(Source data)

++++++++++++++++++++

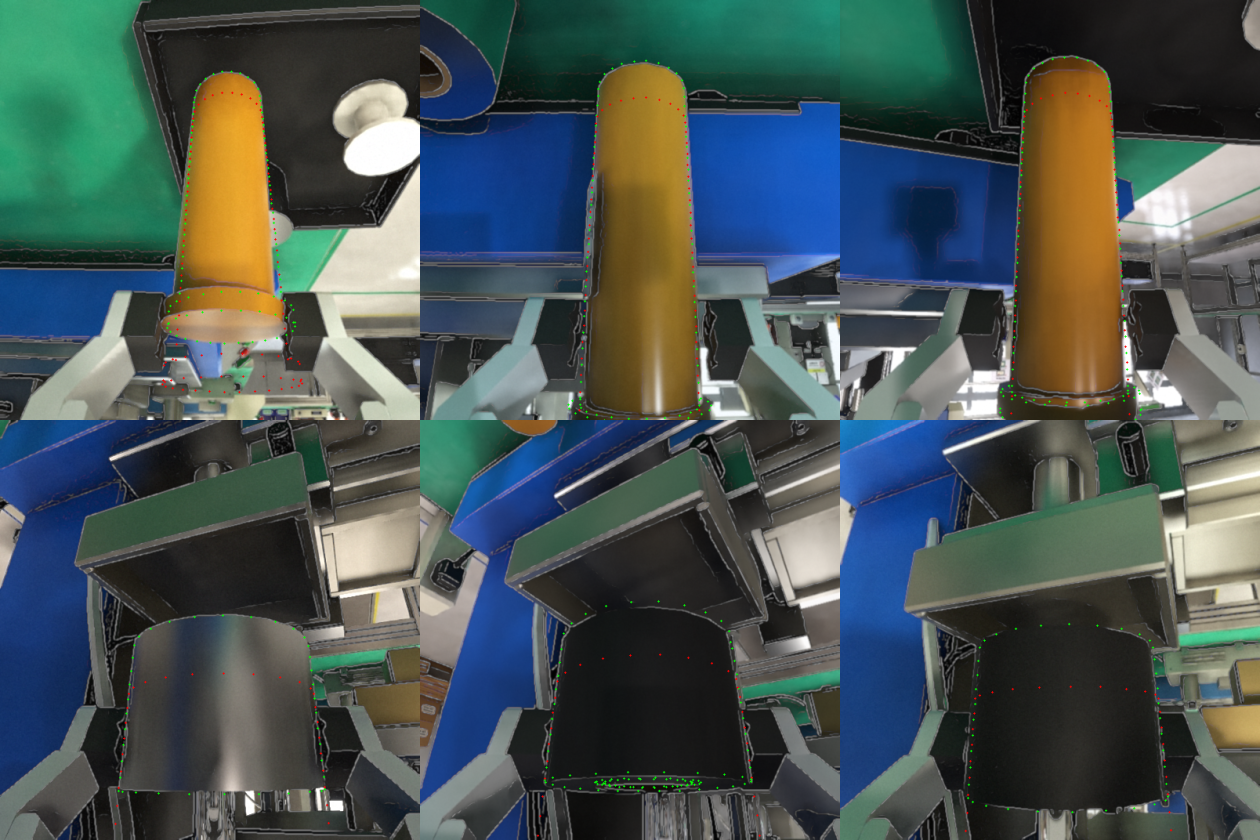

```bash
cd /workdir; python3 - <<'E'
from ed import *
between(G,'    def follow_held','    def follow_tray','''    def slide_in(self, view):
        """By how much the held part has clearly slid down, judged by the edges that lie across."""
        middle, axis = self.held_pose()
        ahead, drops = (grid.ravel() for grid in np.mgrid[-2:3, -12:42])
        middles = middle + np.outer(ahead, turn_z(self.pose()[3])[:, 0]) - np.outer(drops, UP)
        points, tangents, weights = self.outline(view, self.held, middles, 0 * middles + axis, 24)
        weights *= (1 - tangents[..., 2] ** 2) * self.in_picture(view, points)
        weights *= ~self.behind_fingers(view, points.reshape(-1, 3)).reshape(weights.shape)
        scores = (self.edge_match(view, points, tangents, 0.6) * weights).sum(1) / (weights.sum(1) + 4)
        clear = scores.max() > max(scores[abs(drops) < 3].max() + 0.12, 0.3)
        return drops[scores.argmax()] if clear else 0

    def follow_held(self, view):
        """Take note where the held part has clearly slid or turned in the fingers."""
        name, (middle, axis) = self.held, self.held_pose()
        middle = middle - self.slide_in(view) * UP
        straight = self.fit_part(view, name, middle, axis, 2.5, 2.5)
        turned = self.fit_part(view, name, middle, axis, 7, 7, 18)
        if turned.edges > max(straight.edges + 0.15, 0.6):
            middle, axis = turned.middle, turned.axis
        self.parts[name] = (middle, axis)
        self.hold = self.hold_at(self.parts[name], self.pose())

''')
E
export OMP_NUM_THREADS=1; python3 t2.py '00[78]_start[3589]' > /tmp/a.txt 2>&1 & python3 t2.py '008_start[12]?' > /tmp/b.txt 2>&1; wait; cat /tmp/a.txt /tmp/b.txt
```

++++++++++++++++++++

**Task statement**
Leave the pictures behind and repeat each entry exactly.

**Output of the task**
```bash
cd /workdir; python3 - <<'E'
from ed import *
between(G,'    def follow_held','    def follow_tray','''    def slide_in(self, view):
        """By how much the held part has clearly slid down, judged by the edges that lie across."""
        middle, axis = self.held_pose()
        ahead, drops = (grid.ravel() for grid in np.mgrid[-2:3, -12:42])
        middles = middle + np.outer(ahead, turn_z(self.pose()[3])[:, 0]) - np.outer(drops, UP)
        points, tangents, weights = self.outline(view, self.held, middles, 0 * middles + axis, 24)
        weights *= (1 - tangents[..., 2] ** 2) * self.in_picture(view, points)
        weights *= ~self.behind_fingers(view, points.reshape(-1, 3)).reshape(weights.shape)
        scores = (self.edge_match(view, points, tangents, 0.6) * weights).sum(1) / (weights.sum(1) + 4)
        clear = scores.max() > max(scores[abs(drops) < 3].max() + 0.12, 0.3)
        return drops[scores.argmax()] if clear else 0

    def follow_held(self, view):
        """Take note where the held part has clearly slid or turned in the fingers."""
        name, (middle, axis) = self.held, self.held_pose()
        middle = middle - self.slide_in(view) * UP
        straight = self.fit_part(view, name, middle, axis, 2.5, 2.5)
        turned = self.fit_part(view, name, middle, axis, 7, 7, 18)
        if turned.edges > max(straight.edges + 0.15, 0.6):
            middle, axis = turned.middle, turned.axis
        self.parts[name] = (middle, axis)
        self.hold = self.hold_at(self.parts[name], self.pose())

''')
E
export OMP_NUM_THREADS=1; python3 t2.py '00[78]_start[3589]' > /tmp/a.txt 2>&1 & python3 t2.py '008_start[12]?' > /tmp/b.txt 2>&1; wait; cat /tmp/a.txt /tmp/b.txt
```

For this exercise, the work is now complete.